Most local councils accept food and drink cans in kerbside recycling collections.
For more information on aluminium recycling also see Alupro’s website www.alupro.org.uk.
This can be recycled at Merseyside’s Household Waste Recycling Centres.
Try to reuse the appliance when you no longer need it by selling it to a second-hand shop or by donating it to a charity or jumble sale. Unwanted appliances can be taken to a Household Waste Recycling Centre where they will be reused or recycled as scrap metal. You can call your local council to arrange a bulky household waste collection of large appliances.
Asbestos is a hazardous substance and has health implications. Merseyside Recycling and Waste Authority (MRWA) provides a free disposal service to Merseyside residents with cement bonded asbestos products. Do not take to a Household Waste Recycling Centre without an appointment as it will not be accepted.
Coal ash – please place in your rubbish bin for disposal.
Wood ash – is excellent for placing around the garden as a soil improver, as it contains valuable minerals, or place it in your compost bin or heap, in small quantities.

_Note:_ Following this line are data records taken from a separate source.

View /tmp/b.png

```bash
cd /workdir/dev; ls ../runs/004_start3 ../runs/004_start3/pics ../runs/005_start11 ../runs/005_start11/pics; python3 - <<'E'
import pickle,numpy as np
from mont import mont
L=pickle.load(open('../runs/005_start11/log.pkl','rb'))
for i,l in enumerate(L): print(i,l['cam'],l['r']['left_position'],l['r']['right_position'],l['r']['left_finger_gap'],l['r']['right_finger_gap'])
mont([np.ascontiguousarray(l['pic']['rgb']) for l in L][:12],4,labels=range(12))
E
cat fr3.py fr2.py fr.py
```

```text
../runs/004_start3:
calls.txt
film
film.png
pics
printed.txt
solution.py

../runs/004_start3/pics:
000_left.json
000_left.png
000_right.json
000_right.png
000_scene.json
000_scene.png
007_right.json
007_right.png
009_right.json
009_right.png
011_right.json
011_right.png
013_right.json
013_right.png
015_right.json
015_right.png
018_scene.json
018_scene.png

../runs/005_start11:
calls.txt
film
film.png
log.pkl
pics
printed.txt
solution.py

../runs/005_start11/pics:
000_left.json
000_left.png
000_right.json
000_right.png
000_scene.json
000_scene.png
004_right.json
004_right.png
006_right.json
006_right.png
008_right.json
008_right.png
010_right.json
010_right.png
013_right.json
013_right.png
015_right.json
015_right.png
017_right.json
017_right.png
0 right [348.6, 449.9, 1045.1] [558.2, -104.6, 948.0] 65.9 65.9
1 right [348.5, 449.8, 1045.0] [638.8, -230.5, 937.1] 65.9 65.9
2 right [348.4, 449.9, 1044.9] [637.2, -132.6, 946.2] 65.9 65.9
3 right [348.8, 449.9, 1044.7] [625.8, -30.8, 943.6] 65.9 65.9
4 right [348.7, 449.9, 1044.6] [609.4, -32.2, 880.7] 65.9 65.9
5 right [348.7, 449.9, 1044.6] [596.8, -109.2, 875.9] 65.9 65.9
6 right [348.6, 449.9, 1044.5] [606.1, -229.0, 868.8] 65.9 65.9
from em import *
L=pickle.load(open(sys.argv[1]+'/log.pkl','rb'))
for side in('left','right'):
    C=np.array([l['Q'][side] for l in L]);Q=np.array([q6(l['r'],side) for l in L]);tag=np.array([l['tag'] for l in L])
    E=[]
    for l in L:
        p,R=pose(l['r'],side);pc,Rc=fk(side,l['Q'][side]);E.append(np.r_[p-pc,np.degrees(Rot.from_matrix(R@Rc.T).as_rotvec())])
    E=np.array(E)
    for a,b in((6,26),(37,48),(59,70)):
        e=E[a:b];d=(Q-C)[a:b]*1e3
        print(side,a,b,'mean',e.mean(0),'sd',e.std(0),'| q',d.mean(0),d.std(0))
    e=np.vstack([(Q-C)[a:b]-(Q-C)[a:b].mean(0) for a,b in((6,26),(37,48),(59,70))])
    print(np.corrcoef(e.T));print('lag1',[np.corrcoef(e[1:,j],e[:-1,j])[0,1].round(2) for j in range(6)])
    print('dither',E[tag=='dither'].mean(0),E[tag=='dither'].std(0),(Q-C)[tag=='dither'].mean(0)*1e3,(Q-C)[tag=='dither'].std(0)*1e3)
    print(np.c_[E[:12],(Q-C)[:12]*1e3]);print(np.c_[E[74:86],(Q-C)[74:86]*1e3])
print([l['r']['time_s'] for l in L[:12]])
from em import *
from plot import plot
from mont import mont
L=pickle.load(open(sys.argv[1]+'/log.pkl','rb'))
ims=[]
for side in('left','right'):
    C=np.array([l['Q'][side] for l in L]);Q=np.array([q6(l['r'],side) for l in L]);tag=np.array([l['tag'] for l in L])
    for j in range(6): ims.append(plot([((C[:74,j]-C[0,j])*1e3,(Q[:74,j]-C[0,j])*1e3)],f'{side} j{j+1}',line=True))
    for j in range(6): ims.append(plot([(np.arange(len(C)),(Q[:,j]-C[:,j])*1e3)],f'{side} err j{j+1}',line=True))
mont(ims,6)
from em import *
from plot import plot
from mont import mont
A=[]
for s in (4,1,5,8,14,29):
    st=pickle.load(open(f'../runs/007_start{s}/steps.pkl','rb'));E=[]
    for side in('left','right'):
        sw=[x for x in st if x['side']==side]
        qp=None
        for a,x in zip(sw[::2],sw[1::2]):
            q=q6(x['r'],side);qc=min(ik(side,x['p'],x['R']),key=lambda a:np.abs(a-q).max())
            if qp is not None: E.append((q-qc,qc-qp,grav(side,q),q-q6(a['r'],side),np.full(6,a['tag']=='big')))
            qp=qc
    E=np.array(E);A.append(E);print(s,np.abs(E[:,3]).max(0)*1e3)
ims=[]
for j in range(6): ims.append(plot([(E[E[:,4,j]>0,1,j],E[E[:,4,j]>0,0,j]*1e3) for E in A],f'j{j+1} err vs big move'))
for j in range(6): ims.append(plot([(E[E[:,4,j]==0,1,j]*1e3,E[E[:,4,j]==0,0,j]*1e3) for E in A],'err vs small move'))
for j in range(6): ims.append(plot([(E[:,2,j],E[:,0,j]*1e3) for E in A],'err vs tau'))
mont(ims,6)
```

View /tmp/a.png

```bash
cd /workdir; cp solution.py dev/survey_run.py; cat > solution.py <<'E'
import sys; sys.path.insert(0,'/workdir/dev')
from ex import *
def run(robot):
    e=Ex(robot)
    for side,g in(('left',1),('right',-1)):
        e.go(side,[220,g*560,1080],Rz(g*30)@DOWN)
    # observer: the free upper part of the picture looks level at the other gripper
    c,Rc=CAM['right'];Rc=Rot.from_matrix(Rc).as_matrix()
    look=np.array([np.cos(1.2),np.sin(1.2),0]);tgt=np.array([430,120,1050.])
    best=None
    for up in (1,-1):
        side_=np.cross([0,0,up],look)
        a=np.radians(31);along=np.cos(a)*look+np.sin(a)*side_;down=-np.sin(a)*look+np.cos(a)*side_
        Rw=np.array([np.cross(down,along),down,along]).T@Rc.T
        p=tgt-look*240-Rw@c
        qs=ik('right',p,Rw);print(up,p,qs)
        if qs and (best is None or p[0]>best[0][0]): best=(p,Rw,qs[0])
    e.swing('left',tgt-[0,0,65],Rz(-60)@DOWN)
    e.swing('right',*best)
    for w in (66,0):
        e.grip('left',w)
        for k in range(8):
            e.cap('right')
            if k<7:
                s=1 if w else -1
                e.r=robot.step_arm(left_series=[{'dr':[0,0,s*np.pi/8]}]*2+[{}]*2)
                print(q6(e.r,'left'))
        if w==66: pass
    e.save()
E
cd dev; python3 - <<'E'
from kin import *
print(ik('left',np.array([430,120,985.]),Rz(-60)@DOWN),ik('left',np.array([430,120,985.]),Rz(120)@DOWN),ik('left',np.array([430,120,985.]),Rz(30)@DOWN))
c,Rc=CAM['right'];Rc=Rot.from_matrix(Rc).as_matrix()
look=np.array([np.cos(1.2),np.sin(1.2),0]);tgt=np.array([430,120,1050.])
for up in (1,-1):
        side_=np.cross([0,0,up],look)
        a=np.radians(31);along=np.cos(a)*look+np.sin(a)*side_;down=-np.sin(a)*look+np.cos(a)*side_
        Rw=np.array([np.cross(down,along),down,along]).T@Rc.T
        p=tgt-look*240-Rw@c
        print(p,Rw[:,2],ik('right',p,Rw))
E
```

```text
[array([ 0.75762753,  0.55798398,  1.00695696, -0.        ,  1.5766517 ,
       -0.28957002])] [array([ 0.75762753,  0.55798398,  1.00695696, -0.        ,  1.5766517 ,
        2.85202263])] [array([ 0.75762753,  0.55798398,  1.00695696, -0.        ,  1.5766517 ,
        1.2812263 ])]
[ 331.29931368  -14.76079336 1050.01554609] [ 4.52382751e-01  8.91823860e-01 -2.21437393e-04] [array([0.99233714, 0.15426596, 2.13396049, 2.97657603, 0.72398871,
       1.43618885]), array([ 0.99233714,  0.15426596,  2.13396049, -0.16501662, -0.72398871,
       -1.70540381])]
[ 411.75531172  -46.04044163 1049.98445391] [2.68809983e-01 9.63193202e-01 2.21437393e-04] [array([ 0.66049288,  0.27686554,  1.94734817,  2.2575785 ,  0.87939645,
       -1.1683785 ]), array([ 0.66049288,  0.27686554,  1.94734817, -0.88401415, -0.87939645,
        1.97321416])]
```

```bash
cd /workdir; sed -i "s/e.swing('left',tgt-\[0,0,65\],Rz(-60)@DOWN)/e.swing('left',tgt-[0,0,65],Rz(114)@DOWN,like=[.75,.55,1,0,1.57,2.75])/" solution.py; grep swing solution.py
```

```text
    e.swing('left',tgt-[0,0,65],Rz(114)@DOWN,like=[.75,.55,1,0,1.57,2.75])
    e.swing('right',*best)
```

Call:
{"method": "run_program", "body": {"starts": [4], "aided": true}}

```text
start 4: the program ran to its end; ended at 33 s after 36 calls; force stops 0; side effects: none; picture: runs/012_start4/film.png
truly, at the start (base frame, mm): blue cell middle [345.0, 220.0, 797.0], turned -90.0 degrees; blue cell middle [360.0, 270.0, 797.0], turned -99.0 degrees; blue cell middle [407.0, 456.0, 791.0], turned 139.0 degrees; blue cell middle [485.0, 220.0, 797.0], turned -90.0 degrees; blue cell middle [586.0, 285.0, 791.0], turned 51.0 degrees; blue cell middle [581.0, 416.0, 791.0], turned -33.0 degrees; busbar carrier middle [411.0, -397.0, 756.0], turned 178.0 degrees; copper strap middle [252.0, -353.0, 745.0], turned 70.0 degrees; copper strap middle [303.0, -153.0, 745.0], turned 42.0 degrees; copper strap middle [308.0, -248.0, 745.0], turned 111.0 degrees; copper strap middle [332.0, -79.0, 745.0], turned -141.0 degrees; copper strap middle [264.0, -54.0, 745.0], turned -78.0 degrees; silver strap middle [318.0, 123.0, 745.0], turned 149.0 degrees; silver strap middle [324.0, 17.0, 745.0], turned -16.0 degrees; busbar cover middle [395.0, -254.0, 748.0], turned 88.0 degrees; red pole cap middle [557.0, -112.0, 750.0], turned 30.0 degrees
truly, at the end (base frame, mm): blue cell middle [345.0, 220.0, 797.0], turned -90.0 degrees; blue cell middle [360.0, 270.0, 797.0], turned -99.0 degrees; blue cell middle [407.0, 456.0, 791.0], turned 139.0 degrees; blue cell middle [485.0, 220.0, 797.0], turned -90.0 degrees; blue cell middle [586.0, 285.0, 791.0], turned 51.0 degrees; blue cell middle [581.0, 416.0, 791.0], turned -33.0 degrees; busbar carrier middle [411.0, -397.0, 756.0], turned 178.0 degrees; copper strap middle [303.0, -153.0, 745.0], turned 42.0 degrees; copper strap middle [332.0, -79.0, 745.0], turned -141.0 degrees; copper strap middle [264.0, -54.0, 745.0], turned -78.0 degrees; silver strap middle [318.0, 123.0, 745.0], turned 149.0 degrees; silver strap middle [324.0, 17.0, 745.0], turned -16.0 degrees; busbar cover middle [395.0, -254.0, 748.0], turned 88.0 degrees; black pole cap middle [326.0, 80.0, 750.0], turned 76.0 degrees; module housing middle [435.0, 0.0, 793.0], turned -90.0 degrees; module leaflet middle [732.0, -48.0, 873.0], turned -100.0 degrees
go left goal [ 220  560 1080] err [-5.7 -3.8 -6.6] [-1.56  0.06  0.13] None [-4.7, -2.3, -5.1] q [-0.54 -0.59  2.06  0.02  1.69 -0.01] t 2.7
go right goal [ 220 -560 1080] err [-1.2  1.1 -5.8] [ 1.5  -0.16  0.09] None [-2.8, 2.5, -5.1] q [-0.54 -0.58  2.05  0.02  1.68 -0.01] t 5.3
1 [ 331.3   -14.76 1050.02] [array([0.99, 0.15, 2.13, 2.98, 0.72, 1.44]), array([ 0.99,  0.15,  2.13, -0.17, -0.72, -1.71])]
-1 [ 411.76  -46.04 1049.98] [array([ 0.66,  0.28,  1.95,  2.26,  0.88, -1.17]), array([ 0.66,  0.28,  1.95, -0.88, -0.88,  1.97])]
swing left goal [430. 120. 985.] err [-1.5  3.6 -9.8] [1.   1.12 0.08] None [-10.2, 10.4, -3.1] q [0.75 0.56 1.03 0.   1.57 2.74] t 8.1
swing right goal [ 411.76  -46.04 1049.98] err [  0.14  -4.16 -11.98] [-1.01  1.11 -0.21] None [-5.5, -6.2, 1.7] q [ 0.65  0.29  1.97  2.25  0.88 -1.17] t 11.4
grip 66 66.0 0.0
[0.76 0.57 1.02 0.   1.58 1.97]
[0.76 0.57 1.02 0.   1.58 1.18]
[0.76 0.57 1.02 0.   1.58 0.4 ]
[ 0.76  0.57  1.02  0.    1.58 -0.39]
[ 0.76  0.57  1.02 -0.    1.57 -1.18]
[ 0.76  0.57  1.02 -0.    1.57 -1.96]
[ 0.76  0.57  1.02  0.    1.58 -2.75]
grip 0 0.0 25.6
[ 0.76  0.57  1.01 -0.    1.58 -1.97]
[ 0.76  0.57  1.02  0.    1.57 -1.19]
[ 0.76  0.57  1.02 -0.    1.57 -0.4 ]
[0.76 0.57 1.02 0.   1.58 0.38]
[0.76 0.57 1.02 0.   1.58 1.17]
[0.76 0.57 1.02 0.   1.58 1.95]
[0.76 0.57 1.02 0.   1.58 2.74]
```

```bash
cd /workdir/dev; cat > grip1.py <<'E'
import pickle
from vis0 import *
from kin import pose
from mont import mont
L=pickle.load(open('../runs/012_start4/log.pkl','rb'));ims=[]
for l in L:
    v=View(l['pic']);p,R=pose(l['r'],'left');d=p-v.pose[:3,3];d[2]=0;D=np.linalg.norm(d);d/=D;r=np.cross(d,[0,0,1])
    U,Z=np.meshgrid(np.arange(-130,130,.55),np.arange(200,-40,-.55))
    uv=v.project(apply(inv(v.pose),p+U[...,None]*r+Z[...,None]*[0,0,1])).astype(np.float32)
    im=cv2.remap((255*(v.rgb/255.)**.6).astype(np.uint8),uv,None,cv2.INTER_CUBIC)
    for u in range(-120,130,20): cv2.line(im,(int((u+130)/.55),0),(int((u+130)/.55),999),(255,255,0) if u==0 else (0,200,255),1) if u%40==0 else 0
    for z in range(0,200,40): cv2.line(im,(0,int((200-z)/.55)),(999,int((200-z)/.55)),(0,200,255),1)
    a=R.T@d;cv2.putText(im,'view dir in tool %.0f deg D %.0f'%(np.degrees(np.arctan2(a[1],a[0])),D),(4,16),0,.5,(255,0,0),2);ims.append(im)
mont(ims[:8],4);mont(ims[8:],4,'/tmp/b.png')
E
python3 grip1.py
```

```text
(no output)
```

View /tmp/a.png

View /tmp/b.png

Domestic – millions of these are thrown away each year. They go to landfill sites where they could cause damage to people and the environment if their heavy metals leak out into the soil and water supply. Use the mains power wherever possible and invest in rechargeable batteries to reduce rubbish and save you cash. You can recycle them at all of Merseyside’s Household Waste Recycling Centres.
Car Batteries – these can be recycled at all of Merseyside’s Household Waste Recycling Centres.
Please donate clean unwanted items to local charity shops or voluntary organisations such as The Salvation Army or Oxfam, who will be able to reuse the bedding. Re-use as much as possible e.g. for dust sheets, children’s play materials and animal bedding. They can also be placed in textile recycling banks at our Household Waste Recycling Centres or at bring banks.
Can be reused by donating to charities. All of Merseyside’s Household Waste Recycling Centres accept beds and mattresses. Your local Council offers a bulky household waste collection service for large bulky items:
Beers kegs and casks – these should remain the property of the owning brewer or container owner, whose name is normally found on the upper surface of the container. If you know of abandoned kegs, casks or dispense gas cylinders then contact Keg Watch for FREE (by landline) on 0808 100 1945 or via www.kegwatch.co.uk.
Bicycles are accepted at all of Merseyside’s Household Waste Recycling Centres. If you have a bicycle you no longer want you could give it to a friend or family member. Bicycles are also collected by Re-Cycle, the Bicycle Charity. The bicycles are sent to developing countries where they are repaired and reused. See www.re-cycle.org for more information.
All of Merseyside’s Household Waste Recycling Centres will accept books.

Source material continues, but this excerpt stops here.